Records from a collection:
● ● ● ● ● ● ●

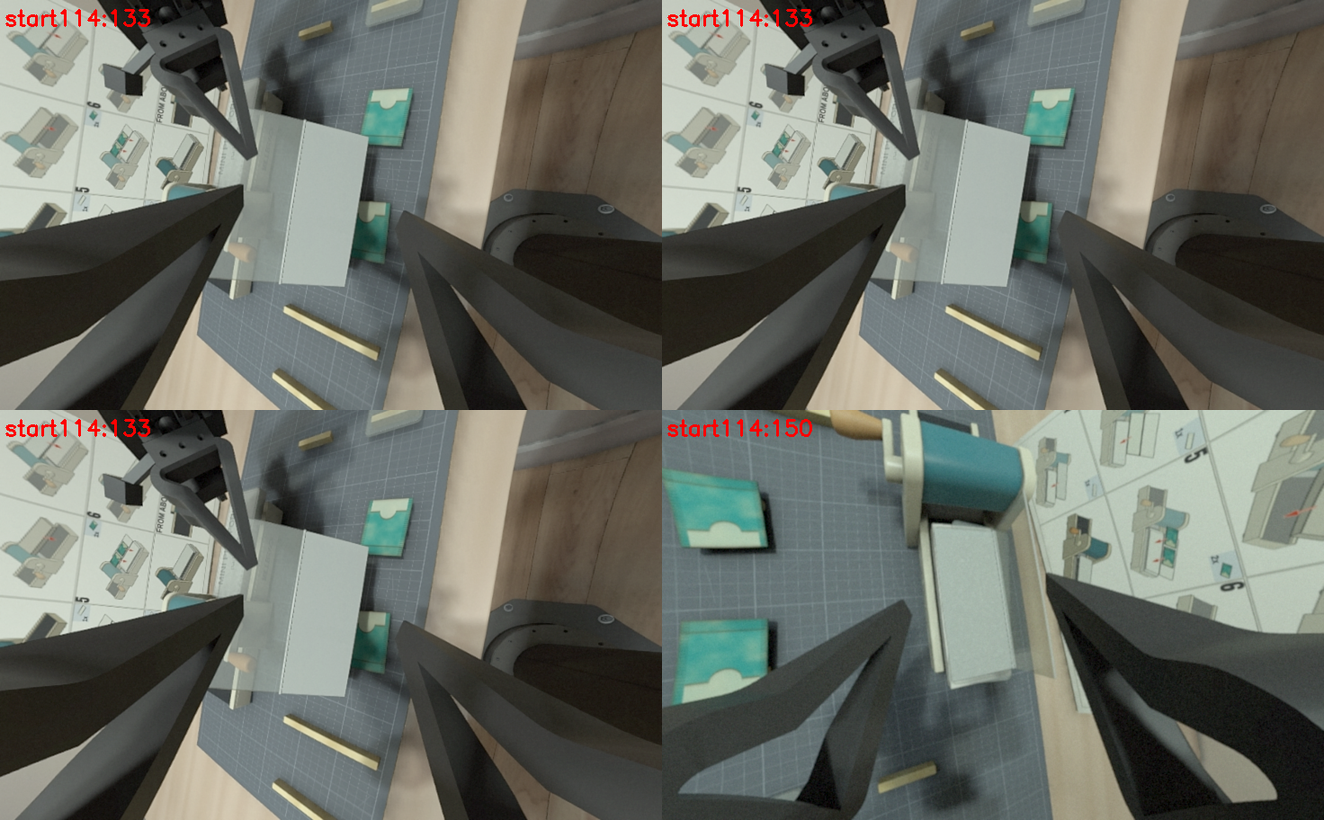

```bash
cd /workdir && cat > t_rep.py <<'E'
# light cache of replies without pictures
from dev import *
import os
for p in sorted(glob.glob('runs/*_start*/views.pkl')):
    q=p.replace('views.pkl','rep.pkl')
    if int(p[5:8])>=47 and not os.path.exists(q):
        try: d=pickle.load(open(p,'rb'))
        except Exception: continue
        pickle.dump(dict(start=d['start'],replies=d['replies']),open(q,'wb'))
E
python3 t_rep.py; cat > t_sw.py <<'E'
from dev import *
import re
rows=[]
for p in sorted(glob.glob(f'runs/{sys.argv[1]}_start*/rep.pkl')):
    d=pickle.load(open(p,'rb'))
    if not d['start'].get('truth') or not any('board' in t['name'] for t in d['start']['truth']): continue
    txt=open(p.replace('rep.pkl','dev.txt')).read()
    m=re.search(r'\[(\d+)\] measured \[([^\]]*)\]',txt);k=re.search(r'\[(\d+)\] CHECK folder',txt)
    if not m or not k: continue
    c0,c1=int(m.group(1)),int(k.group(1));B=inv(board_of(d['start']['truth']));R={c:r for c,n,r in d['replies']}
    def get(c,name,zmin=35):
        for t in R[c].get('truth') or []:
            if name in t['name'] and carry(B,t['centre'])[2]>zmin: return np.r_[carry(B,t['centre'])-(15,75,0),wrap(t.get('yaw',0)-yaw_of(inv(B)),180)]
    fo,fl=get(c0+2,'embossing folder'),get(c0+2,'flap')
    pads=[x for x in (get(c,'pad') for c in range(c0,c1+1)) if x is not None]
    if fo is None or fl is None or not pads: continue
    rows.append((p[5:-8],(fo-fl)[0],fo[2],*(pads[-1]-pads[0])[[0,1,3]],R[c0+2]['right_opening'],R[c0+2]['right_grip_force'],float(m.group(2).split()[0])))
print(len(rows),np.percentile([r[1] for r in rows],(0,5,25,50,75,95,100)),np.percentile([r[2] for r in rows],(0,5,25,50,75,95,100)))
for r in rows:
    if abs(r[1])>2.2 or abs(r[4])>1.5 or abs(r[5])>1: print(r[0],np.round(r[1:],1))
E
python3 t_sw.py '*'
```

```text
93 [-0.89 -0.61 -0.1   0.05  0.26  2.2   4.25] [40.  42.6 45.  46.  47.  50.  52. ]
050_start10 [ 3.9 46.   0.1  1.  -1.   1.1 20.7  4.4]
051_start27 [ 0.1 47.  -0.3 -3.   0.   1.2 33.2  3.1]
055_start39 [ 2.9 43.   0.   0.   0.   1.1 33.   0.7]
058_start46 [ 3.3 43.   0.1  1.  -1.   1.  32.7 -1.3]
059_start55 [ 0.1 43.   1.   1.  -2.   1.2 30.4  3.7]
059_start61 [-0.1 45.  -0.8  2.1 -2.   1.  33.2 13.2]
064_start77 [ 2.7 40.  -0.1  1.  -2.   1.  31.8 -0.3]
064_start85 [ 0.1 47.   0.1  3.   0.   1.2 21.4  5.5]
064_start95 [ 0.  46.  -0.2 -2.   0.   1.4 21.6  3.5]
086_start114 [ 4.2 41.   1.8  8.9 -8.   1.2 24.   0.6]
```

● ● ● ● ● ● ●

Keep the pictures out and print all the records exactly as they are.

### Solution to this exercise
```bash
cd /workdir && cat > t_rep.py <<'E'
# light cache of replies without pictures
from dev import *
import os
for p in sorted(glob.glob('runs/*_start*/views.pkl')):
    q=p.replace('views.pkl','rep.pkl')
    if int(p[5:8])>=47 and not os.path.exists(q):
        try: d=pickle.load(open(p,'rb'))
        except Exception: continue
        pickle.dump(dict(start=d['start'],replies=d['replies']),open(q,'wb'))
E
python3 t_rep.py; cat > t_sw.py <<'E'
from dev import *
import re
rows=[]
for p in sorted(glob.glob(f'runs/{sys.argv[1]}_start*/rep.pkl')):
    d=pickle.load(open(p,'rb'))
    if not d['start'].get('truth') or not any('board' in t['name'] for t in d['start']['truth']): continue
    txt=open(p.replace('rep.pkl','dev.txt')).read()
    m=re.search(r'\[(\d+)\] measured \[([^\]]*)\]',txt);k=re.search(r'\[(\d+)\] CHECK folder',txt)
    if not m or not k: continue
    c0,c1=int(m.group(1)),int(k.group(1));B=inv(board_of(d['start']['truth']));R={c:r for c,n,r in d['replies']}
    def get(c,name,zmin=35):
        for t in R[c].get('truth') or []:
            if name in t['name'] and carry(B,t['centre'])[2]>zmin: return np.r_[carry(B,t['centre'])-(15,75,0),wrap(t.get('yaw',0)-yaw_of(inv(B)),180)]
    fo,fl=get(c0+2,'embossing folder'),get(c0+2,'flap')
    pads=[x for x in (get(c,'pad') for c in range(c0,c1+1)) if x is not None]
    if fo is None or fl is None or not pads: continue
    rows.append((p[5:-8],(fo-fl)[0],fo[2],*(pads[-1]-pads[0])[[0,1,3]],R[c0+2]['right_opening'],R[c0+2]['right_grip_force'],float(m.group(2).split()[0])))
print(len(rows),np.percentile([r[1] for r in rows],(0,5,25,50,75,95,100)),np.percentile([r[2] for r in rows],(0,5,25,50,75,95,100)))
for r in rows:
    if abs(r[1])>2.2 or abs(r[4])>1.5 or abs(r[5])>1: print(r[0],np.round(r[1:],1))
E
python3 t_sw.py '*'
```

```text
93 [-0.89 -0.61 -0.1   0.05  0.26  2.2   4.25] [40.  42.6 45.  46.  47.  50.  52. ]
050_start10 [ 3.9 46.   0.1  1.  -1.   1.1 20.7  4.4]
051_start27 [ 0.1 47.  -0.3 -3.   0.   1.2 33.2  3.1]
055_start39 [ 2.9 43.   0.   0.   0.   1.1 33.   0.7]
058_start46 [ 3.3 43.   0.1  1.  -1.   1.  32.7 -1.3]
059_start55 [ 0.1 43.   1.   1.  -2.   1.2 30.4  3.7]
059_start61 [-0.1 45.  -0.8  2.1 -2.   1.  33.2 13.2]
064_start77 [ 2.7 40.  -0.1  1.  -2.   1.  31.8 -0.3]
064_start85 [ 0.1 47.   0.1  3.   0.   1.2 21.4  5.5]
064_start95 [ 0.  46.  -0.2 -2.   0.   1.4 21.6  3.5]
086_start114 [ 4.2 41.   1.8  8.9 -8.   1.2 24.   0.6]
```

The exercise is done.